Брамс, конечно, намёка и двусмысленности в сказанном не уловила, лишь удовлетворённо кивнула и улыбнулась. Дальше продолжать разговор не стали — как раз добрались до гаража Департамента.

В здании Охранки, куда сыскари направились первым делом, их постигла неудача: полицейские буквально уткнулись в запертую дверь, Боброва не оказалось на месте. Расспрашивать, куда уехал, не стали, удовлетворившись ответом «сегодня не будет», и с сожалением отправились дальше. Наверное, можно было обсудить интересующий вопрос с кем-то ещё, ведь не один лишь начальник Охранки в курсе, но Титов предпочёл подождать: подходящего лица он не знал, а опрашивать всех встречных было глупо и даже опасно — мало ли кто подвернётся!

Всю дорогу поручик старался и не мог сосредоточиться на насущном. Фантазия его, подстёгнутая видением в двадцать третьей комнате, не на шутку разошлась, связывая в один большой узел Валентинова, слова язычника с острова про русалок и прочие странности последних дней вплоть до необычной умбры с места вчерашнего нападения. Уж не является ли последняя следами какой-нибудь сказочной нечисти? Нечто среднее между человеком, животным и вещью…
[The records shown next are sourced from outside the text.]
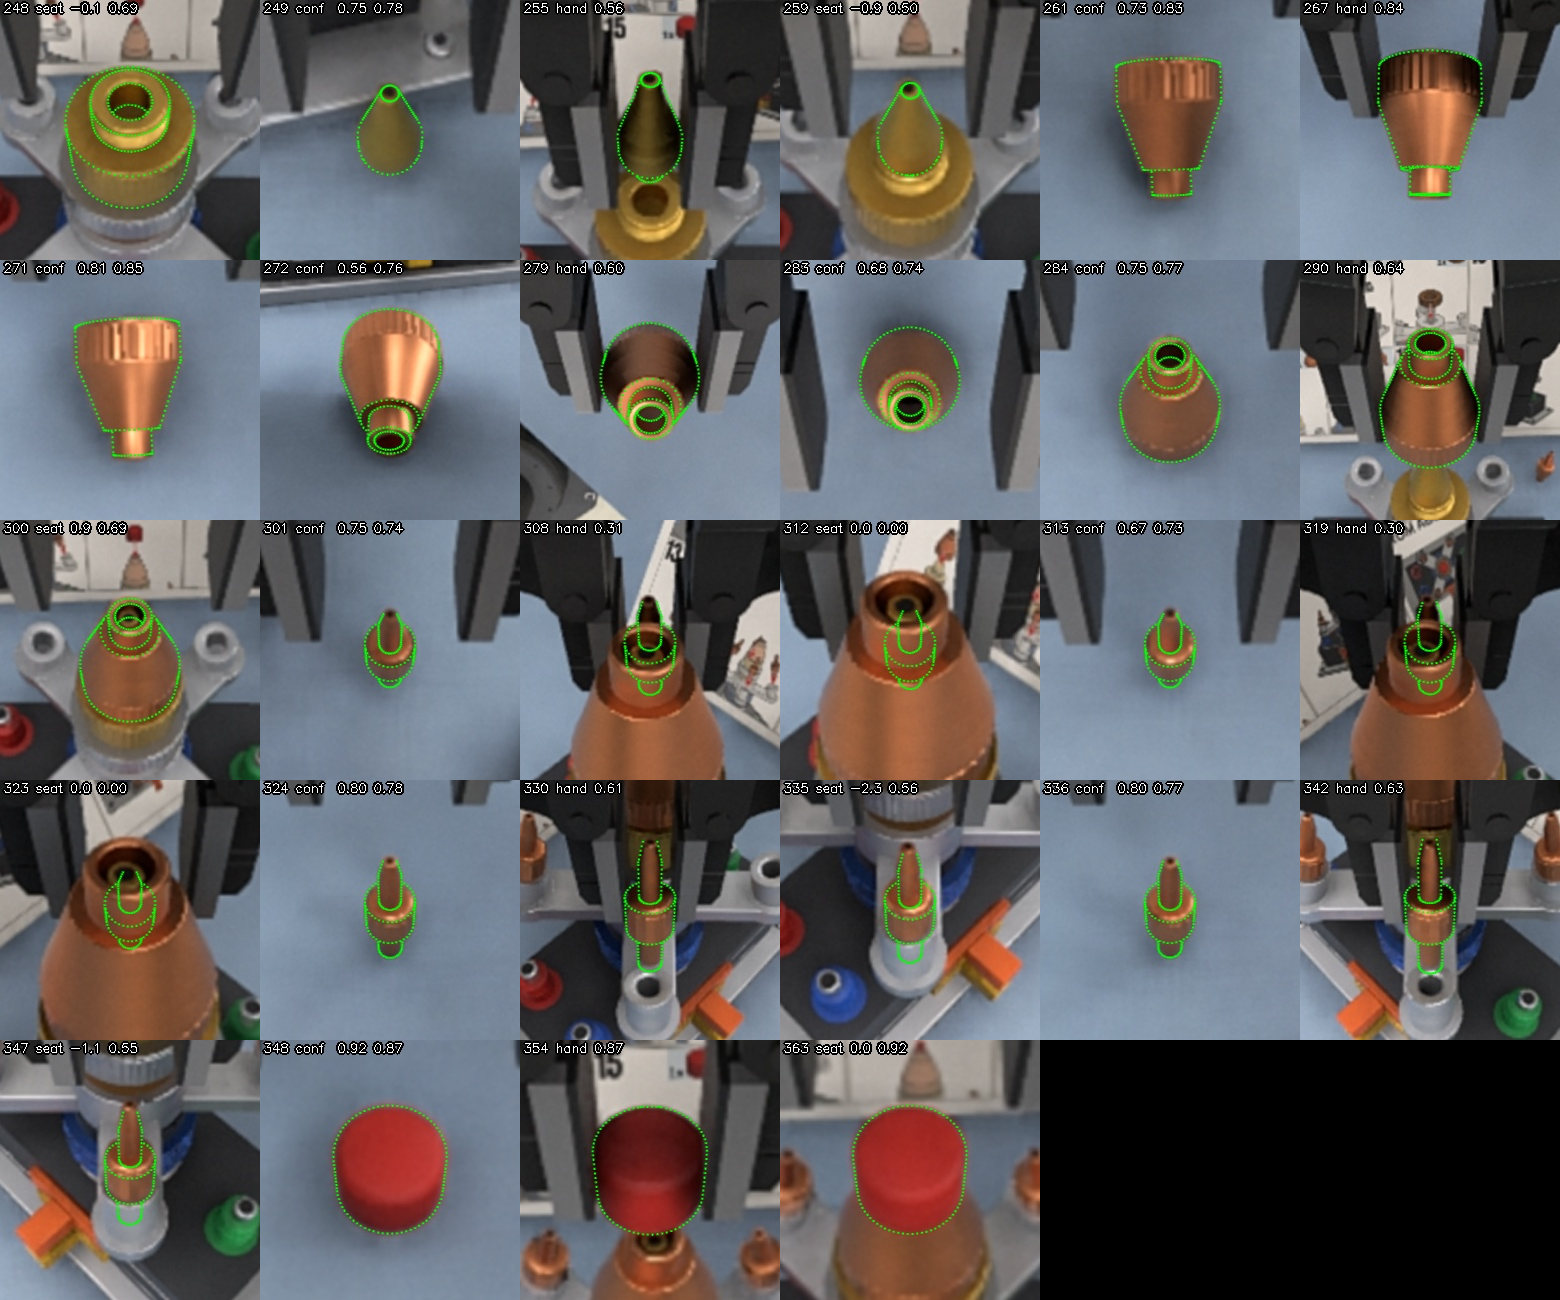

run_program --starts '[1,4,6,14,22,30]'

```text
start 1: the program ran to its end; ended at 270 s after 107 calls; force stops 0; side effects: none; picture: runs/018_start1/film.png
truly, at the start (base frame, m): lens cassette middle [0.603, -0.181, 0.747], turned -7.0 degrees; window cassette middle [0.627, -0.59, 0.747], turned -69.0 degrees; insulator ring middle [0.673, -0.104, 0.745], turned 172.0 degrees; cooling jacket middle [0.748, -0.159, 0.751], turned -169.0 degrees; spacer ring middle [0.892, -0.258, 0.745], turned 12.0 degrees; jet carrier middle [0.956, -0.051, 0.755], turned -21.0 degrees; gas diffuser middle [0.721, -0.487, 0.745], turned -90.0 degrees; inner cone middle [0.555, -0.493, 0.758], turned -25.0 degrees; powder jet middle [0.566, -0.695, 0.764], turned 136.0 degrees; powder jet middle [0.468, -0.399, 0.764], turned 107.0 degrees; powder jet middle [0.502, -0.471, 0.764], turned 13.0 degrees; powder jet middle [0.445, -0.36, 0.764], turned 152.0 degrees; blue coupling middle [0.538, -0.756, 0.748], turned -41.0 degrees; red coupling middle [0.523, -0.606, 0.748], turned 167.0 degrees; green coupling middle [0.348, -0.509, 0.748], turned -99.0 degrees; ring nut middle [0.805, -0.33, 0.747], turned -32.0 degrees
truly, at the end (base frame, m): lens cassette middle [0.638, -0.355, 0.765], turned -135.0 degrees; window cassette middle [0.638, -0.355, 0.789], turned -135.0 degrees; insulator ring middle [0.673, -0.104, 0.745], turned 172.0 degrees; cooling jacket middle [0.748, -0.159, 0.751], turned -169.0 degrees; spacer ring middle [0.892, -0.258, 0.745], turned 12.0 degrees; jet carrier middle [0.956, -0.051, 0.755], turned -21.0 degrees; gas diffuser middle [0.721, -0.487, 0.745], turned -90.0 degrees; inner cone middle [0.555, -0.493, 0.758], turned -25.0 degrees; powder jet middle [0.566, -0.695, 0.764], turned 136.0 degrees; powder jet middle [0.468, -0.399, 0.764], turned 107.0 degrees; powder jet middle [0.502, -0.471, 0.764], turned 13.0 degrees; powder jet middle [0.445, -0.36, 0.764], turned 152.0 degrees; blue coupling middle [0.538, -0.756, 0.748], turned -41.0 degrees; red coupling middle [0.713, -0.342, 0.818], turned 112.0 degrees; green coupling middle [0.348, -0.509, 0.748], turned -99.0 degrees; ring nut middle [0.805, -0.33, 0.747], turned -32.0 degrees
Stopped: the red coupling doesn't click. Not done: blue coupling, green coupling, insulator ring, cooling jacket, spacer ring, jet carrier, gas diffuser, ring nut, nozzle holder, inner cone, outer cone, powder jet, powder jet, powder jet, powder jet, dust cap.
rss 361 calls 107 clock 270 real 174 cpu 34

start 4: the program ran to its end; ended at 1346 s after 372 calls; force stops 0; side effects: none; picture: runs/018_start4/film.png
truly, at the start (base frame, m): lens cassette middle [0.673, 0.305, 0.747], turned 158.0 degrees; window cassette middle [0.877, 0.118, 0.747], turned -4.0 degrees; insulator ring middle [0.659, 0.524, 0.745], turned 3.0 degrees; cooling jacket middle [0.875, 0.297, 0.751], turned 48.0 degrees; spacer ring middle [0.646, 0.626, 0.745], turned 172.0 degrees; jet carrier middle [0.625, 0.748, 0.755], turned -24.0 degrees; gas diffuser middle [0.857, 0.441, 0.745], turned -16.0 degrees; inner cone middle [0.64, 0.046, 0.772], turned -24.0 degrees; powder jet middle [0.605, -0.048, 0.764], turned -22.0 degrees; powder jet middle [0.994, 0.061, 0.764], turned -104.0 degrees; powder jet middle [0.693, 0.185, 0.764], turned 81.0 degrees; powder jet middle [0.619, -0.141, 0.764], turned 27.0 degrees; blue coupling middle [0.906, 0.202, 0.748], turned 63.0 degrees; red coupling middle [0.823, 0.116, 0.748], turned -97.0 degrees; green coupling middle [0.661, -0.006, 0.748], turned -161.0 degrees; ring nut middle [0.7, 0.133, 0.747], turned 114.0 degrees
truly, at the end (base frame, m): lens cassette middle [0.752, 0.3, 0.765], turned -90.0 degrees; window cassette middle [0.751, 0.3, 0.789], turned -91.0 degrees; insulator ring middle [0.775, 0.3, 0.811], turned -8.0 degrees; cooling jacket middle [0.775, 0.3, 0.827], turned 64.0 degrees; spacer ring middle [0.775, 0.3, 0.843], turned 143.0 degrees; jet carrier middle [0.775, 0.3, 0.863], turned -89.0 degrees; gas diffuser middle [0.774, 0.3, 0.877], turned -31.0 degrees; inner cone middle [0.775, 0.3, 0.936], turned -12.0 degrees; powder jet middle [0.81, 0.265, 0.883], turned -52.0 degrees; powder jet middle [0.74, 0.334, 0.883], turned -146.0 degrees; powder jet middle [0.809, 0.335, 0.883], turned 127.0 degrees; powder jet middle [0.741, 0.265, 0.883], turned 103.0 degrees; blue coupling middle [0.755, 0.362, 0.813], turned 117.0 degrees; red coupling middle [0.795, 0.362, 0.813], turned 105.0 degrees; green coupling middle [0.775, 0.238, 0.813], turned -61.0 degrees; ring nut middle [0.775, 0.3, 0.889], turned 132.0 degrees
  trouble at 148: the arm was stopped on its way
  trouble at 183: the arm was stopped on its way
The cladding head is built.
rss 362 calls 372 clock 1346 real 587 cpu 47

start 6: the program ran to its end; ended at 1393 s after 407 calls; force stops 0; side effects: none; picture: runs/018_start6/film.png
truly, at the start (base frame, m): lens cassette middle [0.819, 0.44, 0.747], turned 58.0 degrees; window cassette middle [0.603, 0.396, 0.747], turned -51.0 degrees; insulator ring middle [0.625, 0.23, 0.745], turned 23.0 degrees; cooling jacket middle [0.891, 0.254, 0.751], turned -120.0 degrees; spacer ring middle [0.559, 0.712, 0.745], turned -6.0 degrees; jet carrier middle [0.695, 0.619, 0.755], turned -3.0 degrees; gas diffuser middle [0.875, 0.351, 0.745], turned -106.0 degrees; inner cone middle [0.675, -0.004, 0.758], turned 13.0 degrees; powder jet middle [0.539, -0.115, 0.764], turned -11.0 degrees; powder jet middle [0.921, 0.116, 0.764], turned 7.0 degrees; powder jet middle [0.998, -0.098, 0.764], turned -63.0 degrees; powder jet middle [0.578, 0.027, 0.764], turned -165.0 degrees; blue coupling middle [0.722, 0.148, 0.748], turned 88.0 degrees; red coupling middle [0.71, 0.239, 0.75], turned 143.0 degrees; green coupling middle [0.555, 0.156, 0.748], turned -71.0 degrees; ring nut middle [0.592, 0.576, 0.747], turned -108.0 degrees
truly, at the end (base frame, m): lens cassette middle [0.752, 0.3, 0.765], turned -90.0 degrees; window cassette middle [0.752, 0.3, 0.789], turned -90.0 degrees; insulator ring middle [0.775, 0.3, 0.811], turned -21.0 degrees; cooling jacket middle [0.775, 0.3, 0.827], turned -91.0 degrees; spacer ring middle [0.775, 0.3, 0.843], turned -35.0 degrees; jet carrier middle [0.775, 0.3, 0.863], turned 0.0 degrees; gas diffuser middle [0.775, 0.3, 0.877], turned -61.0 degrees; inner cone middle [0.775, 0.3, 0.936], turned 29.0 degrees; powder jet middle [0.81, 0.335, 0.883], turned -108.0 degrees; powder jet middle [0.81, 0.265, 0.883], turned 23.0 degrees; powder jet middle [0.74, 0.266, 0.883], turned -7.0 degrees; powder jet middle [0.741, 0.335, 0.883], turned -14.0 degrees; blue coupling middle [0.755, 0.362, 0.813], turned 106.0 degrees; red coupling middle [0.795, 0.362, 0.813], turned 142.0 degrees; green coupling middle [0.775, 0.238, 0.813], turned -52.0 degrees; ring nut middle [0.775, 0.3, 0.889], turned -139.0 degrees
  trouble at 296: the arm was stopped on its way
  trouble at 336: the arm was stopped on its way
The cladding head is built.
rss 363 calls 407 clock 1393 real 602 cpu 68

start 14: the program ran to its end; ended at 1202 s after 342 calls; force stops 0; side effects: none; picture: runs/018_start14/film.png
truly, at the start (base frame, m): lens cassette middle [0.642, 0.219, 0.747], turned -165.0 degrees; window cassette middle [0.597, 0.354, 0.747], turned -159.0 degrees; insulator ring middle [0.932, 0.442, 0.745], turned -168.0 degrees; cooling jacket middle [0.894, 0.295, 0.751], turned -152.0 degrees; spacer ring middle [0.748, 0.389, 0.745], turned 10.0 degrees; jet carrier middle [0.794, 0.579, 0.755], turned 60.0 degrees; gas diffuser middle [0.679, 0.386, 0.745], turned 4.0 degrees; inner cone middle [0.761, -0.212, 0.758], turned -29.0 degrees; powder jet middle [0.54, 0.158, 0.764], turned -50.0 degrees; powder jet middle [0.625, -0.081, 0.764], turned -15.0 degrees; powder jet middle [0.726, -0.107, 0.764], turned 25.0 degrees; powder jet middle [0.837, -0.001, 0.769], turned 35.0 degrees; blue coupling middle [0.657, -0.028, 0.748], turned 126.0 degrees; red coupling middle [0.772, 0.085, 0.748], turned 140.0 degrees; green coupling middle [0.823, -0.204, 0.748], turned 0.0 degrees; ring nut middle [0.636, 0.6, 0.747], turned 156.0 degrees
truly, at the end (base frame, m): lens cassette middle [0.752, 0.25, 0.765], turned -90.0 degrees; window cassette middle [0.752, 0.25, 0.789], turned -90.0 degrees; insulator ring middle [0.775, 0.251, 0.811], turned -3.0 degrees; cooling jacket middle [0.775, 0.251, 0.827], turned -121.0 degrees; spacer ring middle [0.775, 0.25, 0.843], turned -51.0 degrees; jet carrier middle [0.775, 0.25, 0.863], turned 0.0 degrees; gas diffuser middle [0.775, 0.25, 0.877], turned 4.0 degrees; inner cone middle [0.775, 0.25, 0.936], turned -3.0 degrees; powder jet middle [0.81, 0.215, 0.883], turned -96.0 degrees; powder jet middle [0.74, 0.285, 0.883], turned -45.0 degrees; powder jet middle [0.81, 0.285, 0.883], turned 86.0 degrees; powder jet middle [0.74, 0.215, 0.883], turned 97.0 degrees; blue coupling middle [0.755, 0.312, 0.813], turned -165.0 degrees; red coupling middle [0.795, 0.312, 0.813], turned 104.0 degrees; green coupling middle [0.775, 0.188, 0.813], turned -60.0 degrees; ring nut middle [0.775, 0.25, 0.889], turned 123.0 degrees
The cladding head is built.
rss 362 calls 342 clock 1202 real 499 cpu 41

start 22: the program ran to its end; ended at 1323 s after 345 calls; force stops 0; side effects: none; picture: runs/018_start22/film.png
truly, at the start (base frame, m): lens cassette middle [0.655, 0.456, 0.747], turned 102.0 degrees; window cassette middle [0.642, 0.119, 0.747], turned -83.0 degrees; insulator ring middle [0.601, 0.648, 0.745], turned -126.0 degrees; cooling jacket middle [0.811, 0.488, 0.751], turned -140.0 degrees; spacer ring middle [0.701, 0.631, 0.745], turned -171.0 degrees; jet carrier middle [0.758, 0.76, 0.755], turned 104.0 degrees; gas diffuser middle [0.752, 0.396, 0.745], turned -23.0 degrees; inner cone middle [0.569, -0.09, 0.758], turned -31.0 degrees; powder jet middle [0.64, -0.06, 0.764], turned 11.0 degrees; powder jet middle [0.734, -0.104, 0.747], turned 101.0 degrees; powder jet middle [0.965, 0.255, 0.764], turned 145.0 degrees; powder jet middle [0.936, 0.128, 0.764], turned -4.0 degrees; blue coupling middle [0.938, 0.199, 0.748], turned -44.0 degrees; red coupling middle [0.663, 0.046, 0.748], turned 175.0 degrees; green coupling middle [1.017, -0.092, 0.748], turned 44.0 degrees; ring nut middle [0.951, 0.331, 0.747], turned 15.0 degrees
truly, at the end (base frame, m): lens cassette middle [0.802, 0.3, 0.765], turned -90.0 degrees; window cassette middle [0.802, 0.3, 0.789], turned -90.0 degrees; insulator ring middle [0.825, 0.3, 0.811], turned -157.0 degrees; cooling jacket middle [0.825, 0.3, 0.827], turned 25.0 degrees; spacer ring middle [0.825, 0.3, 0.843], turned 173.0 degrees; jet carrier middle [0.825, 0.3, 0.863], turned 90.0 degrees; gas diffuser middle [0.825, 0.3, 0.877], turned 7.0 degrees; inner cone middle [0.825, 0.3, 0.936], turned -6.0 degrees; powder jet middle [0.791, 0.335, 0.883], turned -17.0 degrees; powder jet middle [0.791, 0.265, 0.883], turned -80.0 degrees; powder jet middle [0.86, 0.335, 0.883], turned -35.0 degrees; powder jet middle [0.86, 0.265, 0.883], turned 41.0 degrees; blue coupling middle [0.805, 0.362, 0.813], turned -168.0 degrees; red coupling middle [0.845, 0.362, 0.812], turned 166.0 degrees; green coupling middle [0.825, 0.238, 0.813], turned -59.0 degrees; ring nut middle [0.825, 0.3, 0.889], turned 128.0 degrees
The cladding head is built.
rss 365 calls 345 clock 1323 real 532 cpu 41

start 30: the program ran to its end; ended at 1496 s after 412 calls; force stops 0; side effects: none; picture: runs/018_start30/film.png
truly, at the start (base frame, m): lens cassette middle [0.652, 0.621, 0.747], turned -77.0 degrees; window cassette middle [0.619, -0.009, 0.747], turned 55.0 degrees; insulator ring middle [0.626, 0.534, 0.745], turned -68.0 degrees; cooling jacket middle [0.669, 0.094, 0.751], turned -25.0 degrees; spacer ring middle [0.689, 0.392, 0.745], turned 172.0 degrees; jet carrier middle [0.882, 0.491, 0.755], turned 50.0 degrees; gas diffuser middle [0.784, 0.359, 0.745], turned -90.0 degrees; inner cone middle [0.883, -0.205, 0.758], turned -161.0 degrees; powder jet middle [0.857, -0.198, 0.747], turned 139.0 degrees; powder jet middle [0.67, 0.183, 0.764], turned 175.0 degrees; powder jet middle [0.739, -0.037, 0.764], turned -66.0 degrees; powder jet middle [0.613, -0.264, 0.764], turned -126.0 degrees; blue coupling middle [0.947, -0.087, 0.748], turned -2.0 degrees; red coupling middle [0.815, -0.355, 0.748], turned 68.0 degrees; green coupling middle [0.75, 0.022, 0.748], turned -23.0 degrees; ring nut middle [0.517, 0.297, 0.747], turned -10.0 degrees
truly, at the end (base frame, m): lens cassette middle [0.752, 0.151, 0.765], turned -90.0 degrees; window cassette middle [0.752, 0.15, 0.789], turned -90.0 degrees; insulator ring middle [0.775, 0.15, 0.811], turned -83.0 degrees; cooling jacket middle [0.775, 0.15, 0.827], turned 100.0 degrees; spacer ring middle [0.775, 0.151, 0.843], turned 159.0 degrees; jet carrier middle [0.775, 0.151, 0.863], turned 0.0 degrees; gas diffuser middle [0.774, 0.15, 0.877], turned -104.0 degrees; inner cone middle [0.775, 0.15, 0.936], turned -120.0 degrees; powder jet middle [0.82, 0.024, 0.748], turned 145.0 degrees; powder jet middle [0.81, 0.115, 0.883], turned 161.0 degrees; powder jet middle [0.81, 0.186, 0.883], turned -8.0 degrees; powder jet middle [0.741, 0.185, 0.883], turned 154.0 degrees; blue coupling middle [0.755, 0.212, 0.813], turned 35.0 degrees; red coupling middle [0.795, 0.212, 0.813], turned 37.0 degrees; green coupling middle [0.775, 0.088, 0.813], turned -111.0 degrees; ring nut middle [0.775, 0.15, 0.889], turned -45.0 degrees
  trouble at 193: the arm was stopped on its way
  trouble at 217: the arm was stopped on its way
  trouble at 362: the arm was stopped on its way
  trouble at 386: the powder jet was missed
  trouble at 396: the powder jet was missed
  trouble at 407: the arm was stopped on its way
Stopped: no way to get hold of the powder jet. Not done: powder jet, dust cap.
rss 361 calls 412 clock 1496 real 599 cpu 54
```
Хуже того, навязчиво лезли в голову и прежние жизненные впечатления, свои и чужие. Не сказки из детства; обрывки историй, откровенных баек и даже стихотворений некоторых современных поэтов — «блудницу с острыми жемчужными зубами» и другие накрепко засевшие в памяти пронзительно-жутковатые строки.

Натан сердился на себя, напоминал, что так недалеко и до повторного визита к профессору Лопуху, только уже в совершенно ином качестве, однако избавиться от этих мыслей не получалось. И поручик решил прибегнуть к единственному верному средству, отвлечь себя разговором, а потому обратился к спутнице:

— Аэлита Львовна, а расскажите пока про «Взлёт».

— Тридцать лет назад это была маленькая мануфактура, велосипеды делали. Да они их и сейчас потихоньку продолжают изготавливать, но, конечно, главное там самолёты, которыми они ещё до Великой войны занялись. Не сами, разумеется, а с государева повеления. Ну и вот… Занимаются поныне. У них отличные инженеры, есть весьма крепкие и сильные теоретики, так что очень много патентов, многие из которых закрытые.

— Это как?

— Ну, секретные. По аэродинамике, по конструкциям двигателей, даже по металлургии, по-моему, имеются. А вообще я не знаю, что о нём можно рассказать. Ну завод и завод. Большой, солидный, важный. С десяток корпусов, в основном новые, могут сами сделать решительно всё — они и льют, и штампуют, и точат, и дерево обрабатывают, всё больше фанеру, и даже гальваника у них есть промышленная.

— А с охраной как?

— Очень строго, — Брамс недовольно наморщила нос. — На проходной проверяют досконально, с собой ничего нельзя, и вообще словно в тюрьме. Я потому окончательно передумала там работать.

— Занятно, — растерянно хмыкнул Натан.

Насколько всё на самом деле строго, поручик понял сразу, стоило выбраться из машины у небольшого двухэтажного здания из красного кирпича, прерывавшего своим фасадом забор.

Дорога, образуя здесь квадратную площадку, ныряла под ворота слева от строения, сейчас запертые. Ограда внушала уважение, даже трепет — высокая, глухая, с железными рогатинами поверху, между которыми были частой сетью протянуты ряды колючей проволоки — густой, злющей. Забор от прочего окружения отделяла широкая полоса выкошенной травы, обеспечивая отличный обзор охране на вышках. Титов не стал приглядываться, но готов был поручиться, что охрана эта не просто вооружена, здесь не удивили бы и пулемёты. Тут и там на заборе алели крупные буквы предостерегающих надписей — «Стой! Стреляют!»